We had just sat down under one of the chestnut trees.

“I shall settle down so that you wouldn’t believe it,” said Rosalind. “But I’m not going to fool myself. After old Roy, other men seem just a tiny little bit dull. It stands to sense that I should want to see the old thing now and again.”

“It’s dangerous,” I said.

“I’m not so bad at covering up my traces when I want to,” said Rosalind, who was only willing to think of practical dangers.

She asked, with a glow of triumph: “Do you think I oughtn’t to have come? The old thing asked me to look him up. When he wrote about me and Ralph. And he did seem rather pleased to see me last night. I really think he was a bit pleased to see me.”

She laid her hand on my arm, and said, half-guiltily, half-provocatively: “Anyway, he asked me to go to a ball with him tonight.”

“Are you going?”

“What do you think? It’s all right, I’ll see that the old gorgon doesn’t find out. I’m not going to have her exploding down in Boscastle. I won’t have Ralph upset. After all,” she grinned at me, “a husband in the hand is worth two in the bush.”

She and Roy had arranged to go to a ball at one of the smaller colleges, where none of us had close friends. I warned her that it was still a risk.

She pursed her lips. “Why do you want to stop us?” she said. “You know it might take the old thing out of himself. He’s going through one of his bad patches, isn’t he? It will do him good to have a night on the tiles.”

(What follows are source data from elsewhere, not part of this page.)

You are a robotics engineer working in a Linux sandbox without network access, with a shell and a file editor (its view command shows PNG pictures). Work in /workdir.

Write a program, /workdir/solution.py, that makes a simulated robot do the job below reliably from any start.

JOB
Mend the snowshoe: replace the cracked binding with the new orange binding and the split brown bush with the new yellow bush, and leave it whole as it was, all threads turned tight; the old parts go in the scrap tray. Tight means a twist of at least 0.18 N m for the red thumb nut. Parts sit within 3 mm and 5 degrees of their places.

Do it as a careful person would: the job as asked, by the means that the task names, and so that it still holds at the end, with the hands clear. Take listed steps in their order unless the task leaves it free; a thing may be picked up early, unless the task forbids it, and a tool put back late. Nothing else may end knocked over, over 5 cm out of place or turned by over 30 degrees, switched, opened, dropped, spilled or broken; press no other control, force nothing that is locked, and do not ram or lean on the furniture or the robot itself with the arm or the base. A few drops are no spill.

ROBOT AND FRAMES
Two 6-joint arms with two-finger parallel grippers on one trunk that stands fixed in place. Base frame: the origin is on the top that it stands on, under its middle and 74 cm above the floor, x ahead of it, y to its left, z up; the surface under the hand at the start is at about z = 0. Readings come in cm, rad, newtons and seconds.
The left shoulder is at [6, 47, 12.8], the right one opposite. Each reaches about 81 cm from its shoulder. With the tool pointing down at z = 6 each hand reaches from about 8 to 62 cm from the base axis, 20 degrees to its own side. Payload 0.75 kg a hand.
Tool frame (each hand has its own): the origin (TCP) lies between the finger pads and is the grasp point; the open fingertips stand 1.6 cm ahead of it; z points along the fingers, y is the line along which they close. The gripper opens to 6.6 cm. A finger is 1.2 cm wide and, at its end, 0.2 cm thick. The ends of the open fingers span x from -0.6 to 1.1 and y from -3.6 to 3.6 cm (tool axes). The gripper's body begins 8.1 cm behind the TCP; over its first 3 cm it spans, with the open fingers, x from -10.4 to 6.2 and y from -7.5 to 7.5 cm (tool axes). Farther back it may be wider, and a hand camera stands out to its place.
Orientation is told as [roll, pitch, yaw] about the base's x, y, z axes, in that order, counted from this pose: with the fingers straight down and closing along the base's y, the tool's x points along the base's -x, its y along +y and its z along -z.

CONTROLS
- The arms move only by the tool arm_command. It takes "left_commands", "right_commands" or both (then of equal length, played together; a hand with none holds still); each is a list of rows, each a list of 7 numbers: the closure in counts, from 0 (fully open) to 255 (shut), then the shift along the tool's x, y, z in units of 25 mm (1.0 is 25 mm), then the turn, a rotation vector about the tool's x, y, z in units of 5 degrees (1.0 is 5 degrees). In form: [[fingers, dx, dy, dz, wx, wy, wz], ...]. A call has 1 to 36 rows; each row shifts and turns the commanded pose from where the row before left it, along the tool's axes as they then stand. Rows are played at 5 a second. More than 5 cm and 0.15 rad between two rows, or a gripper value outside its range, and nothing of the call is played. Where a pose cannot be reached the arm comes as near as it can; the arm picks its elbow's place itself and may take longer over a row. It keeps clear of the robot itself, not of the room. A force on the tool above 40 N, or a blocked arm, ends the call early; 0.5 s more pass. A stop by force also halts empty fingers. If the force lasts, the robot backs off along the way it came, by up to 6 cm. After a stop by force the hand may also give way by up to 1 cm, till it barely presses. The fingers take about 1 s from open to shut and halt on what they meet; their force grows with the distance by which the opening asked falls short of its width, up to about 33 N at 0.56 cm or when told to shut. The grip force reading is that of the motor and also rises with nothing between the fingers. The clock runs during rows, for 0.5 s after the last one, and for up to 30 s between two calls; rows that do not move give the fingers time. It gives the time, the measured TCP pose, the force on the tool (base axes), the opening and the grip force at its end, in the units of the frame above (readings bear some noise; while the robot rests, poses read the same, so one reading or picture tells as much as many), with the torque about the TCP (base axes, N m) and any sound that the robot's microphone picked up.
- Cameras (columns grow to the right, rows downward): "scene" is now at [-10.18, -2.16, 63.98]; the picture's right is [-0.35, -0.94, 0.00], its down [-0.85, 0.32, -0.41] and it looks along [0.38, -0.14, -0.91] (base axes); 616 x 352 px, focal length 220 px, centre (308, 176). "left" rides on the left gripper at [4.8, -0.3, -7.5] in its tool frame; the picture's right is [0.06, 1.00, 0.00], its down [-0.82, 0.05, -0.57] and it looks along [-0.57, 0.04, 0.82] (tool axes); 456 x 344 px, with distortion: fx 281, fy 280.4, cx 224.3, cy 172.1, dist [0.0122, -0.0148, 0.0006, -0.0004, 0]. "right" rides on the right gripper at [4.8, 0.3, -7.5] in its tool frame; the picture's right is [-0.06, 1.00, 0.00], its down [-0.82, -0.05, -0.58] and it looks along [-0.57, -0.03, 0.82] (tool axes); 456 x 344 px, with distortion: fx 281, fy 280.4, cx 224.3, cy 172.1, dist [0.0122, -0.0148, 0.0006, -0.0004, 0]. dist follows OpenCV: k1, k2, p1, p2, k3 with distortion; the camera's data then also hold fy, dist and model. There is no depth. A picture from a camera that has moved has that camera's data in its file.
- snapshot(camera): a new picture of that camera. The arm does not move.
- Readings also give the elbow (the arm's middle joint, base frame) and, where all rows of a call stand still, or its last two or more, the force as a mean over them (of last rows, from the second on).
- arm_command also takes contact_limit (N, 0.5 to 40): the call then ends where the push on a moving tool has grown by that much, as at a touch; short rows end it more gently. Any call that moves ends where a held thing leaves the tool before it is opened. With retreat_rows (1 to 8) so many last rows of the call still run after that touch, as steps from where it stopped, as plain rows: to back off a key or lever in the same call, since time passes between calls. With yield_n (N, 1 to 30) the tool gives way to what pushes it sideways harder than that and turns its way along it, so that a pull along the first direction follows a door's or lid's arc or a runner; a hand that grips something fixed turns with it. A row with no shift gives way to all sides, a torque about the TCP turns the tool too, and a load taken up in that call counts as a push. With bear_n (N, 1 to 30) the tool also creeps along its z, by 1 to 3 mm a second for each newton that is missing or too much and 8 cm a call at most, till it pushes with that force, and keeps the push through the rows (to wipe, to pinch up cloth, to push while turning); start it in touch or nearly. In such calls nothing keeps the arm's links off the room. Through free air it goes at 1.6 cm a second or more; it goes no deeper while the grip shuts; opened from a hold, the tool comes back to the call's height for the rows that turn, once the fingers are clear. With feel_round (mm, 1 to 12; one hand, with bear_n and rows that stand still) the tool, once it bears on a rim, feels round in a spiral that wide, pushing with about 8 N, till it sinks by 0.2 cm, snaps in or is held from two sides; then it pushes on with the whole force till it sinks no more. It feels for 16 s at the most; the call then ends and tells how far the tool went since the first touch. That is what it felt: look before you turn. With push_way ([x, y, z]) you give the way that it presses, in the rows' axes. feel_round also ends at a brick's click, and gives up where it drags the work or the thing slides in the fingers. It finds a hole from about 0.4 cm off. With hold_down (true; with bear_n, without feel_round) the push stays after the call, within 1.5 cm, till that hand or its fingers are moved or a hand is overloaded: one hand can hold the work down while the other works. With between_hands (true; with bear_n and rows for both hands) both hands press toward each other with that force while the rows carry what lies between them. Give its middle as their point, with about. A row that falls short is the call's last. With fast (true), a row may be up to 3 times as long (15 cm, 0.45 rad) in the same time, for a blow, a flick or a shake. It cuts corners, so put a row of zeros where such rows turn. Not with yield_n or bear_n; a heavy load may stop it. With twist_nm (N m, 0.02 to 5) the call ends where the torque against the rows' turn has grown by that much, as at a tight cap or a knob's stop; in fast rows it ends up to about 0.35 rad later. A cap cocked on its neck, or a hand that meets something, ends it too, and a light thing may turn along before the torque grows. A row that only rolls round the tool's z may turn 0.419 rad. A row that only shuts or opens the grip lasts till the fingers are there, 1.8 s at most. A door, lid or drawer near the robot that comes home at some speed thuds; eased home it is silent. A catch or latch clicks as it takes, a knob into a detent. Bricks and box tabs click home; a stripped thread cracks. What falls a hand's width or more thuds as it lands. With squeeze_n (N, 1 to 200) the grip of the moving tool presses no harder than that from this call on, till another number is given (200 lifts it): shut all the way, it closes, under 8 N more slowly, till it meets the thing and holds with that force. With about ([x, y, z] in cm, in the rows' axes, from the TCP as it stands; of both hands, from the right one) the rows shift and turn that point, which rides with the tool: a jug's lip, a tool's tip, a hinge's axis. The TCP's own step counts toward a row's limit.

I could not prevent myself laughing. Under the chestnut, an expensive lingering scent pervaded the hot afternoon. There was a bead of moisture on her upper lip, but her hair was swept up in a new, a rakish, a startling Empire coiffure. I asked when she had had time to equip herself like the Queen of the May.

“When do you think?” said Rosalind with lurking satisfaction. “I went up to town first thing this morning and told my hairdresser that she’d got to do her damnedest. The idiot knows me, of course, and when she’d finished she said with a soppy smile that she hoped my fiancé would like it. I nearly asked her why she thought I should care what my fiancé thinks of it. It’s what my young man thinks of it that I’m interested in.”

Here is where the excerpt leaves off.